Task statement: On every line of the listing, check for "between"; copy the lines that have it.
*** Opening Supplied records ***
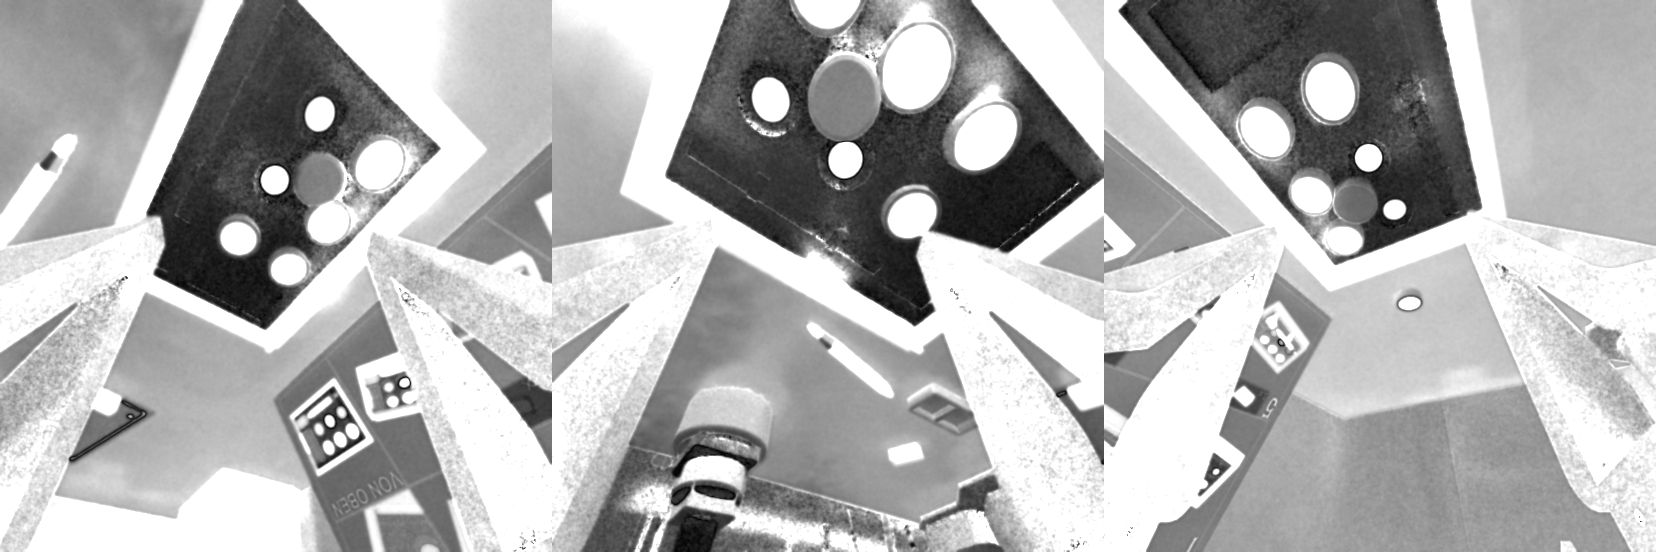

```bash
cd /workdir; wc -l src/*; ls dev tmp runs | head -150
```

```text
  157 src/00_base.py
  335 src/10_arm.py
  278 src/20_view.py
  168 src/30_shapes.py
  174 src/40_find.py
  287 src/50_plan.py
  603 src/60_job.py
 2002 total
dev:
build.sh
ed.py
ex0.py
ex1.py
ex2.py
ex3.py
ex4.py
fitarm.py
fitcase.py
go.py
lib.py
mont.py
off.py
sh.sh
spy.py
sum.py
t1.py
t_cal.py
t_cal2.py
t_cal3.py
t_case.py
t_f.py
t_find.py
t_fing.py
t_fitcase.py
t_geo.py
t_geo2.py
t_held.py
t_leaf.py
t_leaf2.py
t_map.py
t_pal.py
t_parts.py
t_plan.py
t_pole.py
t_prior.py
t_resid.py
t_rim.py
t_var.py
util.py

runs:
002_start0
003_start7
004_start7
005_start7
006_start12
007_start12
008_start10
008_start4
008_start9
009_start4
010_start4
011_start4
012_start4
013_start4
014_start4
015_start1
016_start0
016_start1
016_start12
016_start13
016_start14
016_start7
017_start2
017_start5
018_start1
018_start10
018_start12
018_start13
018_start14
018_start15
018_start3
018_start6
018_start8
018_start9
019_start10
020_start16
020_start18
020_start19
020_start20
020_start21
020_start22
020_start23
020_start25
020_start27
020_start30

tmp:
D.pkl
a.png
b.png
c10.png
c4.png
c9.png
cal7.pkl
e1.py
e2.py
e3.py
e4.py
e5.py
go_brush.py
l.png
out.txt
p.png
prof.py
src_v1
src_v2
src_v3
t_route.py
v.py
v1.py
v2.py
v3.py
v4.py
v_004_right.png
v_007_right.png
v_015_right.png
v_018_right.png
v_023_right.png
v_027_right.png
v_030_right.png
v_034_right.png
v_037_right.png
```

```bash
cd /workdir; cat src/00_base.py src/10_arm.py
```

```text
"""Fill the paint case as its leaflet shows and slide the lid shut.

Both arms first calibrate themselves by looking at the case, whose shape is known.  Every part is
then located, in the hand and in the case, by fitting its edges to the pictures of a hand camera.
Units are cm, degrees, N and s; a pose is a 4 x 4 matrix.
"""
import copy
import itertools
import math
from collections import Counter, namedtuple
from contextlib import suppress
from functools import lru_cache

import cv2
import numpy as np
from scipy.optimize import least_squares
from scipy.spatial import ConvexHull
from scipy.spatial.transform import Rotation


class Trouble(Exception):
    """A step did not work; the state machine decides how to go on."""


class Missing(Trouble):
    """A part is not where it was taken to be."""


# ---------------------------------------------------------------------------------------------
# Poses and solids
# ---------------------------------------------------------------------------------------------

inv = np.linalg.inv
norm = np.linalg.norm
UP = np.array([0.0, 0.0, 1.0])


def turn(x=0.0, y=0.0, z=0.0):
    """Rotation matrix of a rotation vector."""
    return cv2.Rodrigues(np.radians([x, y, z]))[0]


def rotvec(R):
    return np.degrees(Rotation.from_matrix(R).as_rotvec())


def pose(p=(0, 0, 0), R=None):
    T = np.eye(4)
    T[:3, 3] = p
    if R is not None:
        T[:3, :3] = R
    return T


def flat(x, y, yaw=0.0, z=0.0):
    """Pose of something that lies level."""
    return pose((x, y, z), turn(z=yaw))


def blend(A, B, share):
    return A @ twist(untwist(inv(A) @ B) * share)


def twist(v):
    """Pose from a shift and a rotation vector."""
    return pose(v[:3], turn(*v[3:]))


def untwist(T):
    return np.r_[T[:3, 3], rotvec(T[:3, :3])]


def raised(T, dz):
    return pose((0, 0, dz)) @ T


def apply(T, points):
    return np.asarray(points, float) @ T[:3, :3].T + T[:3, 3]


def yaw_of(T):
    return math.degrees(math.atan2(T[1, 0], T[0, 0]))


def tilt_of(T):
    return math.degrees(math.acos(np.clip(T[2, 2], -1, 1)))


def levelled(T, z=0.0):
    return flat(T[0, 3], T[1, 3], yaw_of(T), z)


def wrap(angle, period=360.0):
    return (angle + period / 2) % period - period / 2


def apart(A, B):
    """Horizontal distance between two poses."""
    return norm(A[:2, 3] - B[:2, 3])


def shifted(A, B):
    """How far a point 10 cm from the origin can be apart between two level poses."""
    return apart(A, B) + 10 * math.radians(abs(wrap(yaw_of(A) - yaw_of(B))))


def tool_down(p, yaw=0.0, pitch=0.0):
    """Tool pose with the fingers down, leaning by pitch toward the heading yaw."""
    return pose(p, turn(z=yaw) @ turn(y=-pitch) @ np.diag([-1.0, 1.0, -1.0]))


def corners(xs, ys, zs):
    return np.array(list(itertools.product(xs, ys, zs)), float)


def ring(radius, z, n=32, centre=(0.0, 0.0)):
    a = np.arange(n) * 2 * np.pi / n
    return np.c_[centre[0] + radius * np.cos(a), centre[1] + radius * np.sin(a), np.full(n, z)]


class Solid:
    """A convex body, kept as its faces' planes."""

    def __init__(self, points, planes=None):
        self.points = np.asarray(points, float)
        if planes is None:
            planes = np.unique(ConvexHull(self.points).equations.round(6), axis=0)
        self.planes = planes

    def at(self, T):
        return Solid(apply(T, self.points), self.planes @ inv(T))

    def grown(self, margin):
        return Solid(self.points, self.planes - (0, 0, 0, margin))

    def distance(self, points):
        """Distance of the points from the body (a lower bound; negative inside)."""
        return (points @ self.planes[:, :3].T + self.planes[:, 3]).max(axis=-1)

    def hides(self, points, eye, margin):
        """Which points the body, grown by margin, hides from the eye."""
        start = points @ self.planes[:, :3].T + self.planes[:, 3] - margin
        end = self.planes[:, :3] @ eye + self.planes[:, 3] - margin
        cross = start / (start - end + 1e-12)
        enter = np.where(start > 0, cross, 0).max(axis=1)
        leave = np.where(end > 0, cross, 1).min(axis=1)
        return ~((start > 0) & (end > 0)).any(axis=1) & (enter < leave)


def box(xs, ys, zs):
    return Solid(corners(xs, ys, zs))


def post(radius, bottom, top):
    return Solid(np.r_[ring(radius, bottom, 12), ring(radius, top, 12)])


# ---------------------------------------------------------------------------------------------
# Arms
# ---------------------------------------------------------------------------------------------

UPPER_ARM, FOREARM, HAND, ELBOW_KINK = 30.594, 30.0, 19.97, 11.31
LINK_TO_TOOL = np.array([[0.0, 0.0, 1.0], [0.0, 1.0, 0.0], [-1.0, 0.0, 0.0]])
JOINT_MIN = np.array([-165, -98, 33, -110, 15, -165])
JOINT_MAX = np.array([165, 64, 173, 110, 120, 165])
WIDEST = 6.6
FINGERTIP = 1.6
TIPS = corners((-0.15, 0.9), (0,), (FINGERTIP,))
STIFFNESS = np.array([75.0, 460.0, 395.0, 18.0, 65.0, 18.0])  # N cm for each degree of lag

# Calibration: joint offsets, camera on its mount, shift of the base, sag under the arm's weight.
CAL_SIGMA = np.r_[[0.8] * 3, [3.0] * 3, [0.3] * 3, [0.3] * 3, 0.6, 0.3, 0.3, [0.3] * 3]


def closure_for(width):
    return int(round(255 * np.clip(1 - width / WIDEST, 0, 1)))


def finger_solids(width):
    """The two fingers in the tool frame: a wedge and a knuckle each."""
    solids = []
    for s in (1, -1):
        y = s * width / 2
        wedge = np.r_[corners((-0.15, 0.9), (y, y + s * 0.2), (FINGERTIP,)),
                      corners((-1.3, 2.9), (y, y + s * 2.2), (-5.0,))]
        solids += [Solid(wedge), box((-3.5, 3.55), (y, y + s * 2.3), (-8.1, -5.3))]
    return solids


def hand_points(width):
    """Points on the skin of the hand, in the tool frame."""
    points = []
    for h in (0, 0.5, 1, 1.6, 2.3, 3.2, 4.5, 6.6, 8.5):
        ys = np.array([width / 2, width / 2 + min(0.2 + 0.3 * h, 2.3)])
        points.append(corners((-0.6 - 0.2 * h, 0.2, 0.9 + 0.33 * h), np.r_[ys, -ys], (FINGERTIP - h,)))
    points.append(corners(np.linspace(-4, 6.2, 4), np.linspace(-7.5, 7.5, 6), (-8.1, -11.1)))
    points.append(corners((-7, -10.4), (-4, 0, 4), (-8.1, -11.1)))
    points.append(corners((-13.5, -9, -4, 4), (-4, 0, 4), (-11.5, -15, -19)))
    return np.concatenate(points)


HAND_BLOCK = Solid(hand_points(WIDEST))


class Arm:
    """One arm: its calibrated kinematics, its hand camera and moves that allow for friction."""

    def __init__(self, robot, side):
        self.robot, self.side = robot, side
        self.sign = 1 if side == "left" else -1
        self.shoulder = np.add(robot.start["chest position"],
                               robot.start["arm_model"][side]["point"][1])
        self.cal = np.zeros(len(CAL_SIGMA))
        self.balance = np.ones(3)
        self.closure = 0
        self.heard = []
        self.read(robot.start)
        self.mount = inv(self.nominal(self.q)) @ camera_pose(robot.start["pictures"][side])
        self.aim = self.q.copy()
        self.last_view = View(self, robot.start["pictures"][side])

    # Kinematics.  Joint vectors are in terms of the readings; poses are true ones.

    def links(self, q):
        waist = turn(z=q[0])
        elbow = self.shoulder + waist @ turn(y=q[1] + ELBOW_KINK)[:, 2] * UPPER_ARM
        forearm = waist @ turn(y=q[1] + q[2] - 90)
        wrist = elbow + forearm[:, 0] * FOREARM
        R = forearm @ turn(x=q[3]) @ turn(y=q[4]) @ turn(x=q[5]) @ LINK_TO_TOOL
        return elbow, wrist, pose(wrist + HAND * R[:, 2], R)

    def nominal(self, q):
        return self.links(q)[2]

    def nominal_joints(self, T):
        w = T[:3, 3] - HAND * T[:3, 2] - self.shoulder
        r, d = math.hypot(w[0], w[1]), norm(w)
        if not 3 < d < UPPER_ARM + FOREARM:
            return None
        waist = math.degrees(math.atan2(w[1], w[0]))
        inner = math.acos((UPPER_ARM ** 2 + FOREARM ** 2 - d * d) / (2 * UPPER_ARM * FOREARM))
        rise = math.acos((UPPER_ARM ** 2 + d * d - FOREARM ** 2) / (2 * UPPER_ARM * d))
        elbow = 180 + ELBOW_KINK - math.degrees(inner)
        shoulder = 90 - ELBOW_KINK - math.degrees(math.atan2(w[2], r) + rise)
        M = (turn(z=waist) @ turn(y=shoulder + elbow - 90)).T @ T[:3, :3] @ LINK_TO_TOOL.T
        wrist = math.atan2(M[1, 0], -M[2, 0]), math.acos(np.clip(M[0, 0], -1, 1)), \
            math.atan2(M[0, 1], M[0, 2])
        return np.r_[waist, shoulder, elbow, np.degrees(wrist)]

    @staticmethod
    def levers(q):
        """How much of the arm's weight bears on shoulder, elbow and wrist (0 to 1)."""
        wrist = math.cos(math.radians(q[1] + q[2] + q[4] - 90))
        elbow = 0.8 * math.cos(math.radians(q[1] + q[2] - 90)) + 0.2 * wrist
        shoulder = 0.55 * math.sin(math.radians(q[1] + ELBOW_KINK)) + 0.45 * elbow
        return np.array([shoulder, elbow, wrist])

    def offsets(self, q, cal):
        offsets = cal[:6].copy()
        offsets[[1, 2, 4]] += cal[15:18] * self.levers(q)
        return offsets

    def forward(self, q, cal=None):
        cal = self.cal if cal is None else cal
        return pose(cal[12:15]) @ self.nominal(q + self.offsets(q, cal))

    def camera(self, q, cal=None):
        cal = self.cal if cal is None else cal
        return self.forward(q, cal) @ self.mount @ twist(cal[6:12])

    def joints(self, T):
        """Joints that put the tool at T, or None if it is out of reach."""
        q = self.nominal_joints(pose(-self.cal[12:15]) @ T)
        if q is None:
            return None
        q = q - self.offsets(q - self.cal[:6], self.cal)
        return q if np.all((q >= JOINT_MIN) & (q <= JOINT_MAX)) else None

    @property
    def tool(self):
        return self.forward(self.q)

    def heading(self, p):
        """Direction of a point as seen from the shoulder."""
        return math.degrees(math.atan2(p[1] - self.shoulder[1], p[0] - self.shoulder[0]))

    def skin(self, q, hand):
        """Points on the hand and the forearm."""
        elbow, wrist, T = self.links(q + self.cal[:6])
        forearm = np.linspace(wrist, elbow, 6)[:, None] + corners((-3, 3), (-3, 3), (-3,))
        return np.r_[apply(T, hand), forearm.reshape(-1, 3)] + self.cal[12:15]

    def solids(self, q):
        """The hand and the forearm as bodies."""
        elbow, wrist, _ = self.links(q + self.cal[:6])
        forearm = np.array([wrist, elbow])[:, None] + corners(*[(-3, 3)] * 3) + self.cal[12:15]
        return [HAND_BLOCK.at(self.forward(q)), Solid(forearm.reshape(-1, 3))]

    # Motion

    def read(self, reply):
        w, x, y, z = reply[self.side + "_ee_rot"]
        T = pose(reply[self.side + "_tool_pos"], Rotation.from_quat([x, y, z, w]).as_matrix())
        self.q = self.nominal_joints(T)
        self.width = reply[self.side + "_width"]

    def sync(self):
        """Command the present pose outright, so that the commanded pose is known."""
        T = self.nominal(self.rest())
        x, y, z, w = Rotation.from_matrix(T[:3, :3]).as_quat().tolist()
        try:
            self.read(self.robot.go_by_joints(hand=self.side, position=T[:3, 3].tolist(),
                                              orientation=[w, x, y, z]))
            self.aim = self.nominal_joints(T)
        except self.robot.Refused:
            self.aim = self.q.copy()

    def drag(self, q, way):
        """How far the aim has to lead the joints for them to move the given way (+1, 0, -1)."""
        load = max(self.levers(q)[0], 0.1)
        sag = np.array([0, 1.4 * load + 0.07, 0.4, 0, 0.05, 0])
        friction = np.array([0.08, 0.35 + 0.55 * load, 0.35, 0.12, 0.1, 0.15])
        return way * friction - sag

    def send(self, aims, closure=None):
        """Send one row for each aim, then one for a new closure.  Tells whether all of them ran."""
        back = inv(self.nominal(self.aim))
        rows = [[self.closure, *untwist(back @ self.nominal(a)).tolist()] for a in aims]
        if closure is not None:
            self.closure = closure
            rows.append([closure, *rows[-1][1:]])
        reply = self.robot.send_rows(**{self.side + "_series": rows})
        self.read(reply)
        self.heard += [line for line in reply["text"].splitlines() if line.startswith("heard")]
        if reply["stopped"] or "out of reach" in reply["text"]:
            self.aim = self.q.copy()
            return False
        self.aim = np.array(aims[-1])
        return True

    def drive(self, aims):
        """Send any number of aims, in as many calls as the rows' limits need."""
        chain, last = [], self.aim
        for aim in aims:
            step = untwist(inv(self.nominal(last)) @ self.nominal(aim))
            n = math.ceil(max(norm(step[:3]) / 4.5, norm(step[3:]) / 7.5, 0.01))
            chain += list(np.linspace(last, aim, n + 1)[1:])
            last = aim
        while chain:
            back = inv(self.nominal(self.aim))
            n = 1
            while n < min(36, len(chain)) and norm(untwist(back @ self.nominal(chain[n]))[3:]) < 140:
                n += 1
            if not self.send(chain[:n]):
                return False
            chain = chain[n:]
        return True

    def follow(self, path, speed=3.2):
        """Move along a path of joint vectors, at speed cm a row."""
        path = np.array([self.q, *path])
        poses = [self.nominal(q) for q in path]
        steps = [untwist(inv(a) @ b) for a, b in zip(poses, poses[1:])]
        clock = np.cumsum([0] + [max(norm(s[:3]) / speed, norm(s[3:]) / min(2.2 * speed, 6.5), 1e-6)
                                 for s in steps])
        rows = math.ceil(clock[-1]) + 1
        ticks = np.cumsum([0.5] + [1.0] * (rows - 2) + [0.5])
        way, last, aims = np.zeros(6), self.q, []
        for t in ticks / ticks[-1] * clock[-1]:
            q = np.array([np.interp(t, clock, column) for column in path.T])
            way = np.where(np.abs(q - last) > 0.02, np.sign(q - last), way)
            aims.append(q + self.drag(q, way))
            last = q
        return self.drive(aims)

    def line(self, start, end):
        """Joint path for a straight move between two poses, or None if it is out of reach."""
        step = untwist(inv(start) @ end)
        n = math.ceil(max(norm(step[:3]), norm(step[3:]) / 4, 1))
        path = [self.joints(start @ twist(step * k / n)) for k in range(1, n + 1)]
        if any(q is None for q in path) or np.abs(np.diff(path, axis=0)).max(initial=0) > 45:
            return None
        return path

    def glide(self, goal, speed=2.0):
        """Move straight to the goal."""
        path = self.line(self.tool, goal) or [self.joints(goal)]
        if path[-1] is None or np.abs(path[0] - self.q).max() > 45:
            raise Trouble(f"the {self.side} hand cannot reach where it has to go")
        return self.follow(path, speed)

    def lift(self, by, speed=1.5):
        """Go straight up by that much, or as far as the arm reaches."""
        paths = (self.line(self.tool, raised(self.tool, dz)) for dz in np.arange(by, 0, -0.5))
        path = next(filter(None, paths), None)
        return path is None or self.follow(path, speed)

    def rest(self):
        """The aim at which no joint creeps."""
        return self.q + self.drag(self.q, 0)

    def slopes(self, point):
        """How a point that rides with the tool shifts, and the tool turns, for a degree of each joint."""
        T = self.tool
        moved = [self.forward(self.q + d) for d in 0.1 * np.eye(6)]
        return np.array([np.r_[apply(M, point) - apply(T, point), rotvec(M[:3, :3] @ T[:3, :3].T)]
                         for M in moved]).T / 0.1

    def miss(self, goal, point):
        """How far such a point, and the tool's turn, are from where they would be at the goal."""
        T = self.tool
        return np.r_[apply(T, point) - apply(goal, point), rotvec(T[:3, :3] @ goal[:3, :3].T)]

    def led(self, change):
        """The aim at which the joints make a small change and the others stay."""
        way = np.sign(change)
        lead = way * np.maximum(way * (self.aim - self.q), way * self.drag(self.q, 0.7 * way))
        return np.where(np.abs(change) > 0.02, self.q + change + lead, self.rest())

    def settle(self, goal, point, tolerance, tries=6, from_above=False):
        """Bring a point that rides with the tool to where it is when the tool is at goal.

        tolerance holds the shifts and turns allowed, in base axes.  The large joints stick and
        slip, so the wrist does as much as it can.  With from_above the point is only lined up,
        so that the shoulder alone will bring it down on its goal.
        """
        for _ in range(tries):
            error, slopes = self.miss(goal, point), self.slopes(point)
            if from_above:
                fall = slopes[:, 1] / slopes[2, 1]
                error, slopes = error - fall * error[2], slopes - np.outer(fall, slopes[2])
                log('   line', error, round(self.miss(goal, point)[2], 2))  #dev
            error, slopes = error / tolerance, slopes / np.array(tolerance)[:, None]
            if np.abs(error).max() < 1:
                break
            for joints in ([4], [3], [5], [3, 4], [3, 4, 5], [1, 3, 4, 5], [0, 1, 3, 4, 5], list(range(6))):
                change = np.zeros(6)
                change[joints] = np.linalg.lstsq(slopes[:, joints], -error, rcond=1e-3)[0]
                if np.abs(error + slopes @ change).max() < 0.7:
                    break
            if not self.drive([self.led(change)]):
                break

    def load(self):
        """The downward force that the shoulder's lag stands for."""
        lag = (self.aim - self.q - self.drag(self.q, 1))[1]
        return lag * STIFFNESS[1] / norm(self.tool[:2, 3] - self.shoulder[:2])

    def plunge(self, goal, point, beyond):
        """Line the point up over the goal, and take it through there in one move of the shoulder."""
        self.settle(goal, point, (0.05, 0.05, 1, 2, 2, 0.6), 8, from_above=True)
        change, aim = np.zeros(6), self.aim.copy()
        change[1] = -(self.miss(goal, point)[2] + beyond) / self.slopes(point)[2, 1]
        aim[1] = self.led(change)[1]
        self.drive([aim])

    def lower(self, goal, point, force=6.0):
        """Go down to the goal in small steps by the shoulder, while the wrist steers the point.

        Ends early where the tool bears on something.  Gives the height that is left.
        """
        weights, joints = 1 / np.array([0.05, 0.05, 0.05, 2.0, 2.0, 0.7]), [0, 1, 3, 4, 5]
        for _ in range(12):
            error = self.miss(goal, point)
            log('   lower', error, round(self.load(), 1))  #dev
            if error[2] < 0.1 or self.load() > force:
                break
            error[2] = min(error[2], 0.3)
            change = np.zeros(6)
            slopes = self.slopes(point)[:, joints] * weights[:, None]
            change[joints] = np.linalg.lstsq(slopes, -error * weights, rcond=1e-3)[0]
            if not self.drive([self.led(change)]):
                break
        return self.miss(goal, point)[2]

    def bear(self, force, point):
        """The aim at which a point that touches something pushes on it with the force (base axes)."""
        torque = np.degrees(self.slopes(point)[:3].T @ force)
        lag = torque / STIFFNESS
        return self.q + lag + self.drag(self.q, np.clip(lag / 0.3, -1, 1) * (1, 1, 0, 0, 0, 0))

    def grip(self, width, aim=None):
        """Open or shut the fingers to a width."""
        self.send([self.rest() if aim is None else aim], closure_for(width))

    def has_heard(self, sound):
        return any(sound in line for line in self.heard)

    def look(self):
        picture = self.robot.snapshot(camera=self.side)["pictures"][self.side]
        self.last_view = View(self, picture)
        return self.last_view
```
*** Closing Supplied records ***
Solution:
    """Horizontal distance between two poses."""
    """How far a point 10 cm from the origin can be apart between two level poses."""
        """Joint path for a straight move between two poses, or None if it is out of reach."""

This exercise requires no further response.